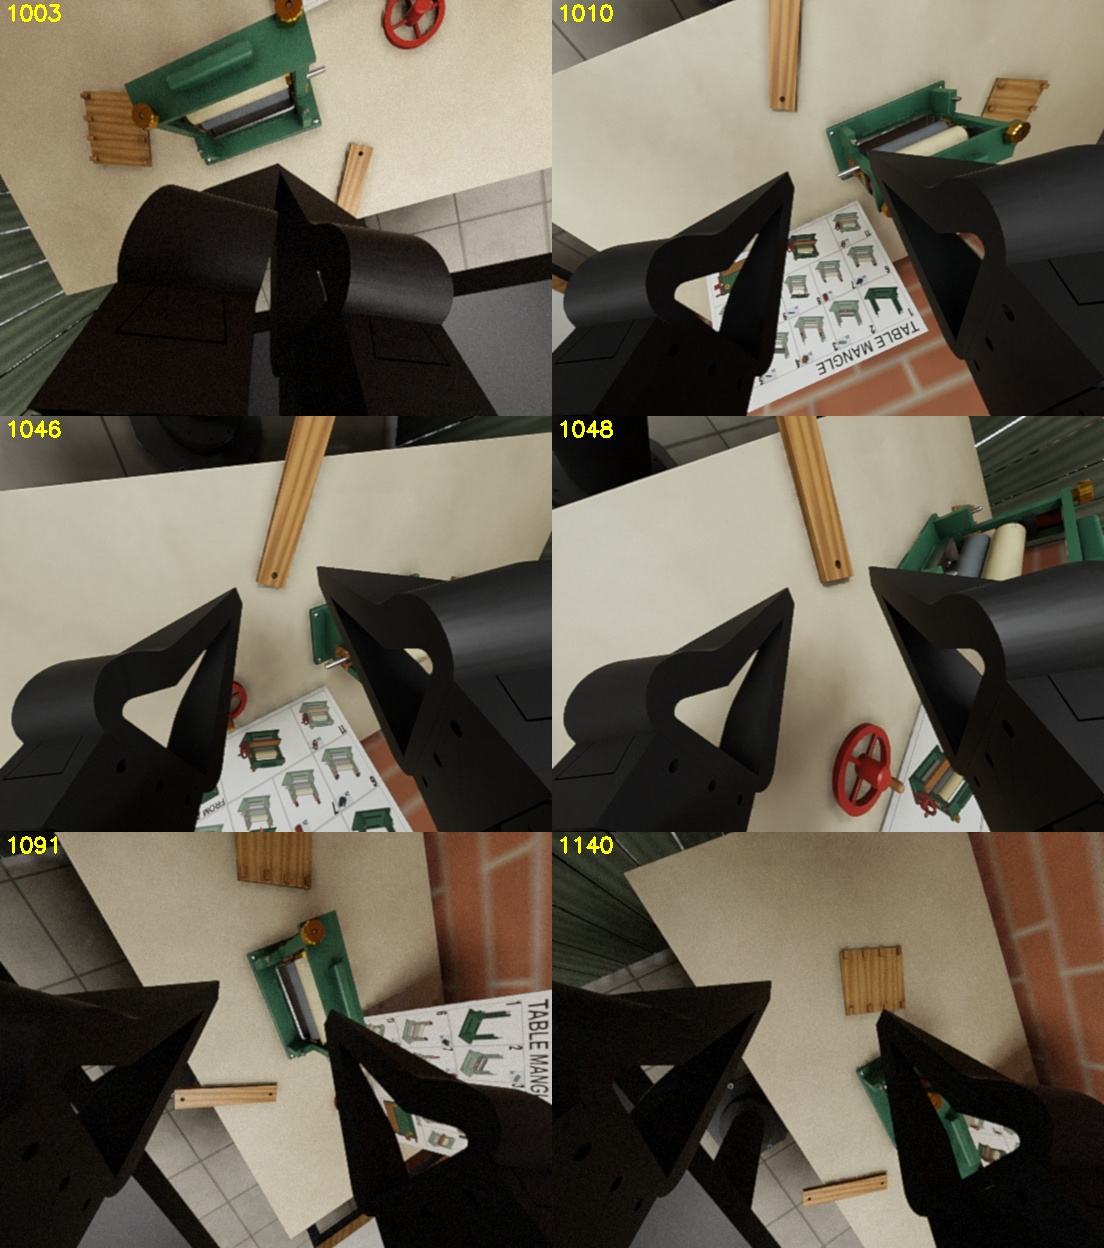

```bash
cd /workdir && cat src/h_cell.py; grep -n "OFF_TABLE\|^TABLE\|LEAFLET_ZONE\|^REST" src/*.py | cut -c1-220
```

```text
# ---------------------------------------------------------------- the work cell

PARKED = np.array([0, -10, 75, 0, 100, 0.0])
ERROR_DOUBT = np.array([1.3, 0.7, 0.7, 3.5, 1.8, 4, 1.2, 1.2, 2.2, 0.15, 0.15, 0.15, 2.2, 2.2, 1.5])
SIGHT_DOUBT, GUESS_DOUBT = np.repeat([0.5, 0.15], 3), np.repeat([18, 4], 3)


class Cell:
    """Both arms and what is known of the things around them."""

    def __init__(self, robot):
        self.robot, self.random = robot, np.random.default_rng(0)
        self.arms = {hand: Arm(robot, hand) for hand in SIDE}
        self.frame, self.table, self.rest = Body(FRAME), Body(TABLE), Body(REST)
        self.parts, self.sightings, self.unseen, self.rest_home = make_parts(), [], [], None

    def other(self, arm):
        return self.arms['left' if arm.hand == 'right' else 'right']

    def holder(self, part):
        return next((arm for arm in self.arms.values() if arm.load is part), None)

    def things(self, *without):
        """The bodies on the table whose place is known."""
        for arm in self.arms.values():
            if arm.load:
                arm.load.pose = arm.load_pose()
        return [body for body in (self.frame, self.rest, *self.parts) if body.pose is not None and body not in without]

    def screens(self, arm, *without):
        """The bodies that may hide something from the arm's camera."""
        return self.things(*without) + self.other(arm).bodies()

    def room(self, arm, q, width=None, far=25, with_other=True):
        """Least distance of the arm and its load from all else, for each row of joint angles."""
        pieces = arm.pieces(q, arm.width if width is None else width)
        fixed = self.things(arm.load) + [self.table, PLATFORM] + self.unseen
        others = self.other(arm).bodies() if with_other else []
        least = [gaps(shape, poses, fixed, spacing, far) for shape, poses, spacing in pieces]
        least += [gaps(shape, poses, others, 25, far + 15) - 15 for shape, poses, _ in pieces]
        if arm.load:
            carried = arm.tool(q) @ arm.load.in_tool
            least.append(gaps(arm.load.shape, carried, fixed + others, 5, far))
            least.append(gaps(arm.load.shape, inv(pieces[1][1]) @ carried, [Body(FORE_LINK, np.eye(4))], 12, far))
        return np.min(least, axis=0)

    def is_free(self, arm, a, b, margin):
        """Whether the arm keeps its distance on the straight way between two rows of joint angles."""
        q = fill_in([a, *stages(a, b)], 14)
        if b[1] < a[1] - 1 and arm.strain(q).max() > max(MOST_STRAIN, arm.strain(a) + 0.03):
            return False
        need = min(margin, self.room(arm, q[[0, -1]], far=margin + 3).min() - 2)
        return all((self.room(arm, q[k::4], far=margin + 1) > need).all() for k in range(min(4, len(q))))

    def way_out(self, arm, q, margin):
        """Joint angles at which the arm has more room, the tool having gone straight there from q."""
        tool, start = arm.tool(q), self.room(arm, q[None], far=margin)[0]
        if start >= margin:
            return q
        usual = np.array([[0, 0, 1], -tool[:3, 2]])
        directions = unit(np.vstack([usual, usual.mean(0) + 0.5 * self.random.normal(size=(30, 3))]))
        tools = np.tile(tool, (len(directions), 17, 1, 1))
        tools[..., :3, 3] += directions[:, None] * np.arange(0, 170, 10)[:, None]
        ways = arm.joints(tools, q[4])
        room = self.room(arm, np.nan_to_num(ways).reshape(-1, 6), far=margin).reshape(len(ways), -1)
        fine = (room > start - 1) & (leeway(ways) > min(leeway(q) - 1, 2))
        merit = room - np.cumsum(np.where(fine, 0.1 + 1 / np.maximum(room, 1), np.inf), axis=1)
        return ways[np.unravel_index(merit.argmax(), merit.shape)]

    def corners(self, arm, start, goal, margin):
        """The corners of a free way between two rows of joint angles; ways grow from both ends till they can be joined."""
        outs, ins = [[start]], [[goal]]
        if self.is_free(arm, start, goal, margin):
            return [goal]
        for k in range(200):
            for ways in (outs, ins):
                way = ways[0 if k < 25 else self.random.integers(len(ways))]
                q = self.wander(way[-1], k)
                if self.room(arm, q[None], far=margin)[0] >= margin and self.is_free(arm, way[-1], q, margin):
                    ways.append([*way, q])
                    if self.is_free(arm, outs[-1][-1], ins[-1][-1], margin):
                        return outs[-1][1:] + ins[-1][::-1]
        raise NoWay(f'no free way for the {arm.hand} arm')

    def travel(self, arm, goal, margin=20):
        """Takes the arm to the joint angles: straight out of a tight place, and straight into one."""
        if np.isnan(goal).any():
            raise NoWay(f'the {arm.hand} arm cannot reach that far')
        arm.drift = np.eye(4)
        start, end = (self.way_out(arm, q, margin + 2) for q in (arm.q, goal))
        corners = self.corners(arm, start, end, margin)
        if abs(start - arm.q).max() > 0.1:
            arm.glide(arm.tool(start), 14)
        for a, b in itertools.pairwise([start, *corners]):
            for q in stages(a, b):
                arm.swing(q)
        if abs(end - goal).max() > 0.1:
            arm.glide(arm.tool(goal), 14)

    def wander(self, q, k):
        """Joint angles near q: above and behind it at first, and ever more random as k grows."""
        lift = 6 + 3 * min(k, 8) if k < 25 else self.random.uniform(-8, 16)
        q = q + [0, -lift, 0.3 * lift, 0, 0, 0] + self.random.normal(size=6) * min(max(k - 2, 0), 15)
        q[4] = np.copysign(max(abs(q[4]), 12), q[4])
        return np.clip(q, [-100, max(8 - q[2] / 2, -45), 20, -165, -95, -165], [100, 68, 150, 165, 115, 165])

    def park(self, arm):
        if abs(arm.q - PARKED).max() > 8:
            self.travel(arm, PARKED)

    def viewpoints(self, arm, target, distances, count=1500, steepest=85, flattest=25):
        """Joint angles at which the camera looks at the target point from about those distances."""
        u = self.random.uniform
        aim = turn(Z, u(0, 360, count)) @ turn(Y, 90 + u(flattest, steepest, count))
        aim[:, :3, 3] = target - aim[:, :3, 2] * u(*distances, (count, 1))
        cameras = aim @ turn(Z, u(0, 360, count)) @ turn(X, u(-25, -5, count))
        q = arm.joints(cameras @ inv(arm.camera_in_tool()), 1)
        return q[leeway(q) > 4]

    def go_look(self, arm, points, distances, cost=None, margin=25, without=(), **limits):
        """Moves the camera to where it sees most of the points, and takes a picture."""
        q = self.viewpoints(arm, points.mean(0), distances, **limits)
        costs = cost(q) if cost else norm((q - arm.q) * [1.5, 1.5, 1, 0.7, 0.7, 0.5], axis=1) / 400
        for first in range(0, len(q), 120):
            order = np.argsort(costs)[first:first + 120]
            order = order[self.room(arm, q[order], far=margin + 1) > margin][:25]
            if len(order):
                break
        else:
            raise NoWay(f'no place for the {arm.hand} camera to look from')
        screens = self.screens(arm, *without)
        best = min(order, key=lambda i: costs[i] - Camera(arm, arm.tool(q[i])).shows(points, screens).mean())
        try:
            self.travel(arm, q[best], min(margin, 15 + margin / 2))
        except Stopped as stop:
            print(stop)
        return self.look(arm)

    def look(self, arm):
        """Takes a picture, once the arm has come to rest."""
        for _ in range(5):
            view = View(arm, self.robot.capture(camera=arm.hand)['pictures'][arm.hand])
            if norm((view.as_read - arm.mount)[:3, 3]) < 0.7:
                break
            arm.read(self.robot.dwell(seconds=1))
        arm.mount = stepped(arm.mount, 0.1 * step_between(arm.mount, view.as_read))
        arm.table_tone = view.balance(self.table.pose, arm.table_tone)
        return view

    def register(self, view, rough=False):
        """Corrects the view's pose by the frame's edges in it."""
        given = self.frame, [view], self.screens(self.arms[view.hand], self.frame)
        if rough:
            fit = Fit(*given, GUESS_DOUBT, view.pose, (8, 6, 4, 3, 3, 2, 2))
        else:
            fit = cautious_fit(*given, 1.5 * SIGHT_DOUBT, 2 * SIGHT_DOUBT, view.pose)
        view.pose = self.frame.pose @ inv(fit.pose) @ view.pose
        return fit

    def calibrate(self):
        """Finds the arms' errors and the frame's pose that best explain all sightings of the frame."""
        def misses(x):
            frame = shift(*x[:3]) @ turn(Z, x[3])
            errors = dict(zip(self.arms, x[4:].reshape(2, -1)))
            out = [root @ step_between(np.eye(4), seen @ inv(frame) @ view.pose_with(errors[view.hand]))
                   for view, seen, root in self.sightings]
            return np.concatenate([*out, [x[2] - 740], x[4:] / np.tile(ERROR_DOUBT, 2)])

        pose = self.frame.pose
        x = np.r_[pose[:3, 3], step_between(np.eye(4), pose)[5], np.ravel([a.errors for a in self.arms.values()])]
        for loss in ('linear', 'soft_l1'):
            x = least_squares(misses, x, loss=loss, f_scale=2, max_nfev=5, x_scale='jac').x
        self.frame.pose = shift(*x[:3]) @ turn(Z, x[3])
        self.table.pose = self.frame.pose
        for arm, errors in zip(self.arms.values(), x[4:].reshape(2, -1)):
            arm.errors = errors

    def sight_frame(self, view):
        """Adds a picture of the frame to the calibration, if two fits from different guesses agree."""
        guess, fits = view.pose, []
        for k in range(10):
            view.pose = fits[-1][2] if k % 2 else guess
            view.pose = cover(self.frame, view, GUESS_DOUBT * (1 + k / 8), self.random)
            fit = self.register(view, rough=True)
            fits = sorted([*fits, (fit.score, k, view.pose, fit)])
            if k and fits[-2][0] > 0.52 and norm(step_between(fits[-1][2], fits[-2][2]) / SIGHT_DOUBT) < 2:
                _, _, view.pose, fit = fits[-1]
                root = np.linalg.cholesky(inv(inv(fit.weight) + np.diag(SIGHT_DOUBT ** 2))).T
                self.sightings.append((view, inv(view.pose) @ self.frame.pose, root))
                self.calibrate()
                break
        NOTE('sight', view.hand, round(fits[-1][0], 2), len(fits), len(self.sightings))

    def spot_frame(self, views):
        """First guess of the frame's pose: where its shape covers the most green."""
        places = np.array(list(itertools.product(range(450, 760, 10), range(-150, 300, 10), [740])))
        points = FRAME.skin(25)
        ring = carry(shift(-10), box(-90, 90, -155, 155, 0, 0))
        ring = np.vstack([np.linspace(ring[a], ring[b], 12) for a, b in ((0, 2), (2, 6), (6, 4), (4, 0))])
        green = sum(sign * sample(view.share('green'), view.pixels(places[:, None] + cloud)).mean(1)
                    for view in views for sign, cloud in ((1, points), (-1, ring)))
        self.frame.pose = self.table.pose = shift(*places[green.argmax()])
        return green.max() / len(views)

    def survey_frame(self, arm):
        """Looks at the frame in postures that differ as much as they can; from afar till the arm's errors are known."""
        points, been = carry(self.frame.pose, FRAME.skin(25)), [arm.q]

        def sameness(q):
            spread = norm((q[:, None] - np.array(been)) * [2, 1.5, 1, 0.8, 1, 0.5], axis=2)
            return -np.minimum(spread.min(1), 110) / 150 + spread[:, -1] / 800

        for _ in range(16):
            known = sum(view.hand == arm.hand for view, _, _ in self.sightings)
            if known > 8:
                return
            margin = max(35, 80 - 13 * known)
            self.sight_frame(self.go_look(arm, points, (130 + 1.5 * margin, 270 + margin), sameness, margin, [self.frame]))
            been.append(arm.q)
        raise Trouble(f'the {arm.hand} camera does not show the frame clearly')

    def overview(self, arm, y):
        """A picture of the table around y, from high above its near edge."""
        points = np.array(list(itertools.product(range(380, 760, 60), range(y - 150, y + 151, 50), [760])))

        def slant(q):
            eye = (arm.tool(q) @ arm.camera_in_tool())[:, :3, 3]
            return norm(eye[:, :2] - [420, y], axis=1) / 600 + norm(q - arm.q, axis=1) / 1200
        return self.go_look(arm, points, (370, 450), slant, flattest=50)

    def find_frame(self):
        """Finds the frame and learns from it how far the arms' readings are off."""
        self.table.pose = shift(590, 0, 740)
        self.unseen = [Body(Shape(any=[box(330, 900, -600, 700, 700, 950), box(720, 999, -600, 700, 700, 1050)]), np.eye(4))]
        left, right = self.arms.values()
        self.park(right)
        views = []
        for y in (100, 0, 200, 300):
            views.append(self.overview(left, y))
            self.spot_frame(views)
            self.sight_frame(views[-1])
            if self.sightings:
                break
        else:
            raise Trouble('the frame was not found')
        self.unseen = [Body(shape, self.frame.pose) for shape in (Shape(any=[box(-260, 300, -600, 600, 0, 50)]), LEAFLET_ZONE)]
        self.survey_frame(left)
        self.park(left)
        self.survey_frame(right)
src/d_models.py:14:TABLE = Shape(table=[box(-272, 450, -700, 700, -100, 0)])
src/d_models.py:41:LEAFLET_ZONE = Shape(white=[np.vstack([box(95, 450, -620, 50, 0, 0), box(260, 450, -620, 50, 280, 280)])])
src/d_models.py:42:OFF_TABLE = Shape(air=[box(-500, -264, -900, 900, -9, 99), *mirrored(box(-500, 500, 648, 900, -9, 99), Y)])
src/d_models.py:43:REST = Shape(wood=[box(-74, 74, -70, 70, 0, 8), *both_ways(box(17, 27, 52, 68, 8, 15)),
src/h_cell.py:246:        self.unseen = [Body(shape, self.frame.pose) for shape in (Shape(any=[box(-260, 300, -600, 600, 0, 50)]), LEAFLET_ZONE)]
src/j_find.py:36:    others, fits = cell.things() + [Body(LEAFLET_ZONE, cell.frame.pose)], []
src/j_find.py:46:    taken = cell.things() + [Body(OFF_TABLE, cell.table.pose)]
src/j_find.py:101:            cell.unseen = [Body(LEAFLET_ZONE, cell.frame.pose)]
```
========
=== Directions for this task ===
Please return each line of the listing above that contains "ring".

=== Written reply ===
        ring = carry(shift(-10), box(-90, 90, -155, 155, 0, 0))
        ring = np.vstack([np.linspace(ring[a], ring[b], 12) for a, b in ((0, 2), (2, 6), (6, 4), (4, 0))])
                    for view in views for sign, cloud in ((1, points), (-1, ring)))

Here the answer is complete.